Imagine how the non-partisan voters must feel. Imagine their disgust.

It doesn’t make sense to hammer Hillary. She pouts and cries and plays the victim. And that gets you nowhere. It could even end up biting you in the butt. It doesn’t make sense attack Obama personally. People like him personally. You make it personal and voters will rally to him. Let Hillary and Obama get personal. Let them get nasty. It will only make them seem pettier and less serious. And if that’s all they’ve got, they’re in trouble eight months from now. Because McCain won’t just stand there and take it. He’ll give it right back, but no one will fault him for it. And he’ll come away from it looking like the good guy.

Fans of the movie "Road House" know that Dalton the ass-kicking bouncer's default mode was to "be nice". It garnered him respect. Of course, when nice no longer worked...

No, I think McCain’s instincts are right on here. Bill Cunningham’s support of McCain wasn’t genuine. He went to that rally despite his disdain for the candidate. His opposition to the two Democrat nominees was genuine. And that’s what drove his emphasis of Obama’s middle name. It wasn’t out of bounds. Hussein is the man's middle name, after all. But it wasn’t necessary either. McCain responded out of conviction, not fear.

John McCain has a long way to go to convince movement conservatives to not just vote for him, but to back him enthusiastically. He gets this. But there are some places McCain is just not willing to go. He made that clear.

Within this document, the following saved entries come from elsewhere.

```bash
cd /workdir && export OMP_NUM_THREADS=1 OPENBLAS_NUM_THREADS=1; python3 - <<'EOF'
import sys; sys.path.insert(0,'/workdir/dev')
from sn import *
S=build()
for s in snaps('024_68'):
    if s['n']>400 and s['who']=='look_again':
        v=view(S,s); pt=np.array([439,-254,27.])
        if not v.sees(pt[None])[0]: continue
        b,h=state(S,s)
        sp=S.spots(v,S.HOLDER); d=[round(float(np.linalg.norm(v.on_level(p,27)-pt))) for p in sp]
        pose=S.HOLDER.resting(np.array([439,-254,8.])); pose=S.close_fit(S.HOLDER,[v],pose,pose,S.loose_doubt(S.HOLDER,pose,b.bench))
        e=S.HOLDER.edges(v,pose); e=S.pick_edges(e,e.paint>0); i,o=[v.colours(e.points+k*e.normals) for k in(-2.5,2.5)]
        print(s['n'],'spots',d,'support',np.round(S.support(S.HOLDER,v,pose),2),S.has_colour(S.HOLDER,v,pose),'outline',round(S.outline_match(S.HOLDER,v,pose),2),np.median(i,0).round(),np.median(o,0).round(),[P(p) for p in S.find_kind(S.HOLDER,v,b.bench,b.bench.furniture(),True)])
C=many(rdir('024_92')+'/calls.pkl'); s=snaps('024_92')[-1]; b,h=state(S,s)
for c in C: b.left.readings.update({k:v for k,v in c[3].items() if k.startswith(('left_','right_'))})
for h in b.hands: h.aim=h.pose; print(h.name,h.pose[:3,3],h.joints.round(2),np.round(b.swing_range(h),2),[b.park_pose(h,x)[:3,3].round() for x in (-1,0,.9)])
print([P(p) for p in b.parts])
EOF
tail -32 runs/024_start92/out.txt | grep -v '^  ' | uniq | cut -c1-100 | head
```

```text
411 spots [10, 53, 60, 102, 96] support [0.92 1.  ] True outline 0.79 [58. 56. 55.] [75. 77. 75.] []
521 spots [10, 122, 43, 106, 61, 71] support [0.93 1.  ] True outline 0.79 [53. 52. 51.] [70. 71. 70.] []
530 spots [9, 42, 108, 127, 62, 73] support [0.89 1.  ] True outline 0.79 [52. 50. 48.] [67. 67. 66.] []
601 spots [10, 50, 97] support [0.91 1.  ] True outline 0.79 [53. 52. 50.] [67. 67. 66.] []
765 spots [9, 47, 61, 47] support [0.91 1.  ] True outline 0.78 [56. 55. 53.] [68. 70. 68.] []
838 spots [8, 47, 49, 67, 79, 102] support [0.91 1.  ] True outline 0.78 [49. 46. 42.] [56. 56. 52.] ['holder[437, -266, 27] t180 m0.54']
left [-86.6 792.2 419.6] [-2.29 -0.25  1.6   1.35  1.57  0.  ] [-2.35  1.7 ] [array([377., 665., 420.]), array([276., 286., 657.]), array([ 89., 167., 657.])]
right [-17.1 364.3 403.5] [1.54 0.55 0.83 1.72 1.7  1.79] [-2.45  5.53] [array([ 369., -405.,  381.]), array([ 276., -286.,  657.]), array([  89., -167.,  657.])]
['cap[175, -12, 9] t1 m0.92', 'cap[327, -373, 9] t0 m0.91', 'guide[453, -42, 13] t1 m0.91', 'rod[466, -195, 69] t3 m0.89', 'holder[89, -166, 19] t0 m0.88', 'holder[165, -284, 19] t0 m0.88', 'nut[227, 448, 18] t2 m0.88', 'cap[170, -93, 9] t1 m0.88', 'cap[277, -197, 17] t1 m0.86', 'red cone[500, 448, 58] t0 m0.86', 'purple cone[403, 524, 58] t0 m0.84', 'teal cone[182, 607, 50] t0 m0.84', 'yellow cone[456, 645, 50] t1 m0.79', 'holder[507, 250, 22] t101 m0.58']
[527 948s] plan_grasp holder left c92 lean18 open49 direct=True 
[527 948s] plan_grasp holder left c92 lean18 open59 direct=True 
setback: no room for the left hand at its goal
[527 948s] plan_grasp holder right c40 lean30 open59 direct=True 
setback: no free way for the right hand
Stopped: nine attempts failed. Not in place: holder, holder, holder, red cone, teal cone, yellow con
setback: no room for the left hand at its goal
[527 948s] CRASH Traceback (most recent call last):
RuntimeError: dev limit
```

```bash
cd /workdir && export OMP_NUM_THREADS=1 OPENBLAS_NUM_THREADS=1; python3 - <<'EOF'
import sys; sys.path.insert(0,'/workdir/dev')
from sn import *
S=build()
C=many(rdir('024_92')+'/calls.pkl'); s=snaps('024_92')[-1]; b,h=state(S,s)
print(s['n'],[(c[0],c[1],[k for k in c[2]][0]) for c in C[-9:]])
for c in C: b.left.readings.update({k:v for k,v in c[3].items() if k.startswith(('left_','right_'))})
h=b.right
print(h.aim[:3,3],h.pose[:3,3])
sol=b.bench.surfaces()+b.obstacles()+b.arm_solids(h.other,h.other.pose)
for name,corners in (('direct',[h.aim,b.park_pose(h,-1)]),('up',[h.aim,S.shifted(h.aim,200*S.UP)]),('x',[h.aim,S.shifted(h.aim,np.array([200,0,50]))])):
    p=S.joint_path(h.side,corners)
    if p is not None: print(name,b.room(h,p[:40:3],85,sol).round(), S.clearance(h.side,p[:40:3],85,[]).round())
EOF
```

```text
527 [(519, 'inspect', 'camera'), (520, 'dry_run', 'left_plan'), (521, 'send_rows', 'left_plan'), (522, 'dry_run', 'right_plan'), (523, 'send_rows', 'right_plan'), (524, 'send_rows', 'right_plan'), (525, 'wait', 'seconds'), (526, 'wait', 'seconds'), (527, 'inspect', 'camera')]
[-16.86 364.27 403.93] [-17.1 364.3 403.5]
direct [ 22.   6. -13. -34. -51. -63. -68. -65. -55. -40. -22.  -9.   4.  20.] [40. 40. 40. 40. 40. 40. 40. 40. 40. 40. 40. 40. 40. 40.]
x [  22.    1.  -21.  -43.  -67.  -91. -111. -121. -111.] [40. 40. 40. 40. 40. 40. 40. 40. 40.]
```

If Republicans make this election about ideas – as Reagan did – then they can persuade plenty of voters to their side. Maybe they can pick up a few Senate and House seats too.

Posted by Gary at March 5, 2008 09:48 PM | TrackBack

"People who really want to have a good time won't come to a slaughterhouse. And we've got entirely too many troublemakers here. Too many 40-year-old adolescents, felons, power drinkers and trustees of modern chemistry."

A very underrated film. Plus, Kelly Lynch.